A hard RNG is good to find
The recent statistical analysis for drumbeat reminded me I could do with a proper source of random numbers, not generated by a pseudorandom feedback action. Back in the early 1990s I was looking at statistical profiling of execution on microcontrollers, I was surprised then to discover that only by making the sampling period random could I get a true picture of execution distribution. If the address bus was sampled at a fixed rate, say 100kHz, instead of a true picture it would be distorted by activity that was happening at some fraction or harmonic of the sampling frequency. So you would alias out pieces of loops completely or get a bloated count for other areas. Only by true randomness in the sampling timing could you see the reality -- a paradox.

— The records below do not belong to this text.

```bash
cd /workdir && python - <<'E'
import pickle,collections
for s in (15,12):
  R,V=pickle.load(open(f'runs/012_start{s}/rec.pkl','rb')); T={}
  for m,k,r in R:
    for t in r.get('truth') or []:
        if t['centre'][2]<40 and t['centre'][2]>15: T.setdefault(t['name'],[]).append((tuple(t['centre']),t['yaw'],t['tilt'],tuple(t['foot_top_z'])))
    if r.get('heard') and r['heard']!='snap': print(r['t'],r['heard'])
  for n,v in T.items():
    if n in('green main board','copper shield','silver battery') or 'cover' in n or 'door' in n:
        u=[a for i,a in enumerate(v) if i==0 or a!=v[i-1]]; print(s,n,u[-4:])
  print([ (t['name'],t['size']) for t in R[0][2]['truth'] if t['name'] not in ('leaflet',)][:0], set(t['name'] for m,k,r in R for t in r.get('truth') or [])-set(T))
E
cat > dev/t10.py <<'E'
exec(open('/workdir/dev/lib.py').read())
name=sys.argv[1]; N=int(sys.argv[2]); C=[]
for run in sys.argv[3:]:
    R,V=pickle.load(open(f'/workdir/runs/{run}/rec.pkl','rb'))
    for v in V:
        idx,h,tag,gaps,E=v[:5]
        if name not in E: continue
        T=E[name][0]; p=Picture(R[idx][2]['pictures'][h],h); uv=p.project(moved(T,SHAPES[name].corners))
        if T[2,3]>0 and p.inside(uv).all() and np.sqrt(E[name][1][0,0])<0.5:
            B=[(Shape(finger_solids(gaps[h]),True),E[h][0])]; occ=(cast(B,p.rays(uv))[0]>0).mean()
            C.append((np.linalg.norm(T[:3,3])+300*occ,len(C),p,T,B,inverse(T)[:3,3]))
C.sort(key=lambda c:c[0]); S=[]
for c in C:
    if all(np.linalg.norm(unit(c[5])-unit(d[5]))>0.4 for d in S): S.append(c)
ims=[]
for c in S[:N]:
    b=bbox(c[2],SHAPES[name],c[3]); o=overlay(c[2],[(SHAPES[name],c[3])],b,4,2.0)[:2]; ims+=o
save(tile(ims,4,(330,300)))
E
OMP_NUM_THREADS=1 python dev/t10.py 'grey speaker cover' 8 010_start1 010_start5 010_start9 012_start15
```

Analogue RNG methodologies
A Google or two around showed that most of the techniques are analogue one way or the other. Many of the methods suffer from a problematic need to amplify some very tiny source of noise, a Zener diode or avalanche transistor junction, by really huge amounts, 90dB or more. There are a couple of suppliers of RF "noise diodes" with flat spectra across a wide frequency range, but they are hard to source.
Digital non-pseudorandom technique
However there is one technique which while still relying on analogue noise is basically digital -- to run multiple chains of unlocked inverting oscillators and xor the outputs. The unlocked oscillators have no reference at all, they're basically an inverter fed back on its own input -- in fact a chain of inverters. Such a circuit oscillates according to the period of the total delay through the inverter chain... and that is highly sensitive to temperature. Normally with synchronous digital design we choose a clock rate for a circuit that is just below the maximum possible at the worst temperature it is expected to operate at -- and after that we can forget about temperature. But with this asynchronous unlocked oscillator concept, the micro- and macro- temperature dependence is revealed in all its freaky glory, causing the oscillation to drift unpredictably slightly every cycle and over larger period with gross temperature fluctuations.
RFC4086
RFC4086 mentions a recommendation for a RNG based on unlocked inverter chains that is found in IEEE 802.11i.
|\ |\ |\
+-->| >0-->| >0-- 19 total --| >0--+-------+
| |/ |/ |/ | |
| | |
+----------------------------------+ V
+-----+
|\ |\ |\ | | output
+-->| >0-->| >0-- 23 total --| >0--+--->| XOR |------>
| |/ |/ |/ | | |
| | +-----+
+----------------------------------+ ^ ^
| |
|\ |\ |\ | |
+-->| >0-->| >0-- 29 total --| >0--+------+ |
| |/ |/ |/ | |
| | |
+----------------------------------+ |
|
Other randomness, if available ---------+
This has three unlocked, wandering oscillator chains of different lengths being summed at an XOR gate.
Implementing the RFC4086 RNG
Since it needs 71 inverters, you would need 12 74hc04 or similar, it makes more sense to put it all in one CPLD. I have an old XC95108 lying around, so I wrote up the design in VHDL and added a UART interface to issue the sampled random data. This brings up the issue of how quickly it can be sampled and still get high quality randomness... clearly if we sampled it at 10ps it wouldn't be very random at all, since it didn't have time to change between samples. On the other hand if we sampled it at some high multiple of the fastest free-running oscillator period, then there is a lot of opportunity for each oscillator phase to have been affected over the longer time. By using the UART we can control how often we sample the RNG by the baud rate... I initially set it to 9600 baud or 104us/sample. The oscillators should have periods on the order of 150 - 200ns (5 - 6MHz), so this is allowing 500+ cycles of jitter to accumulate in each oscillator before the summed sample is taken.
I'm currently waiting for a programming tool to be delivered so I can program another device to allow programming the XC95108 -- I no longer have any PCs with a printer port I realized yesterday. I am very interested to see what the performance and quality of the randomness is like!